Home > Other > Blood Hunter > Page 9
Blood Hunter Page 9

by Debra Jess


  He thought about the beanbags. He remembered Highlight's disdain. His heart spoke before his brain could catch up.

  "Okay," he said. "Let's do this."

  The guard stepped out of the light, into the pitch black.

  "Wait," Scott called. "At least give me your name."

  The guard's voice answered as if he stood directly behind Scott. "The Shield."

  His voice was the only warning Scott had before the first blow landed.

  8

  Hannah washed the last of the blood and skin from the table, her hands shaky. Garrett had driven her to the hospital earlier that morning. Catherine, Thomas, Alek, and Evan had to respond to a red alert called in by Nik. She'd asked what was wrong, but Catherine only said she shouldn't worry about it before leaping into the air with Thomas tucked against her.

  Hannah could only sigh. More secrets. She had tried calling Scott, but he wasn't answering his phone either. She had given Eight-ball a thorough brushing to relieve her frustration. If she were with T-CASS, she would know, but if Johnson had his way, she'd be locked in a hospital room with no information at all.

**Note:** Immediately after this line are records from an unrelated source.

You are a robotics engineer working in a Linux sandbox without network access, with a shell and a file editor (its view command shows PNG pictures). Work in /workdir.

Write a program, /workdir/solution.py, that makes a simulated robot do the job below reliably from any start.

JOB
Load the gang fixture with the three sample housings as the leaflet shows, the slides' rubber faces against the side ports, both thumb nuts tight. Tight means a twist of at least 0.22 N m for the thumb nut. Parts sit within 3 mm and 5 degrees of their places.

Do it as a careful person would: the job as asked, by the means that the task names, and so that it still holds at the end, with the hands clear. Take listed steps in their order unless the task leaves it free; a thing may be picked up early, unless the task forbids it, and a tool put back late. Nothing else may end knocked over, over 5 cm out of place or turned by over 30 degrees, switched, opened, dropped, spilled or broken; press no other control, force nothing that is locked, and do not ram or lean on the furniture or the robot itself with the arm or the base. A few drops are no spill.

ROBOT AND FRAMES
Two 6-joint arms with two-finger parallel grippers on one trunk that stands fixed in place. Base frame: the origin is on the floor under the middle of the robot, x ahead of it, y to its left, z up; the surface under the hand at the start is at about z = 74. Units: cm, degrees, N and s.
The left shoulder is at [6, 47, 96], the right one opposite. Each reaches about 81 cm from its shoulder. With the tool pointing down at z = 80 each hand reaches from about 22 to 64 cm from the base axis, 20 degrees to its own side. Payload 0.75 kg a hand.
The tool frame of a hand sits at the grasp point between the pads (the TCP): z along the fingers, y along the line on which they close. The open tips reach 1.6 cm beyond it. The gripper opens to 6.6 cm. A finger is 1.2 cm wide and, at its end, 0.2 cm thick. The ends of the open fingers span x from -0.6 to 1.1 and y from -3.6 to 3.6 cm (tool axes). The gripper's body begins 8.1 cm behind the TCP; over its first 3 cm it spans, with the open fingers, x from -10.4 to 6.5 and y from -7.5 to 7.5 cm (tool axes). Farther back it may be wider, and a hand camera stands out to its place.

  McNamara trusted her, at least. He didn't talk down to her during the whole autopsy process. It took three times longer than it should have because he grilled her with a constant stream of questions, mostly about identifying various bones and organs. Though she believed in her heart she answered correctly each time, McNamara neither confirmed nor denied the accuracy of her answers.

  When she bloodsurfed, she fixed whatever was broken and didn't worry about whether it was an appendix or a liver. The only time she had control of her life was when she was inside someone else's body. Last night she had dreamed of bloodsurfing through a body and just staying there.

  The trauma inflicted on the corpse during the process didn't ease her anxiety. From the inside, a live human body had a beauty to it, a rhythm fueled by a beating heart, the flow of blood, the spin of cells as they split. Watching McNamara insert a needle into a half-opened eye, part some skin with a scalpel, and worst of all, cut through the skull with the bone saw, reminded her of how much she didn't know about how the body worked.

  She also considered the secret she kept from him, the secret to what created Alt power. McNamara had said the body belonged to a Norm, but Hannah wished she could have bloodsurfed through the corpse to confirm his assumption. Instead she removed her plastic smock and tossed it into the red-lined trash can along with the latex gloves.

  The second the gloves hit the bin, a bang louder than she expected echoed through the room.

  "What was — " The sound of dogs barking followed the noise. " — that?"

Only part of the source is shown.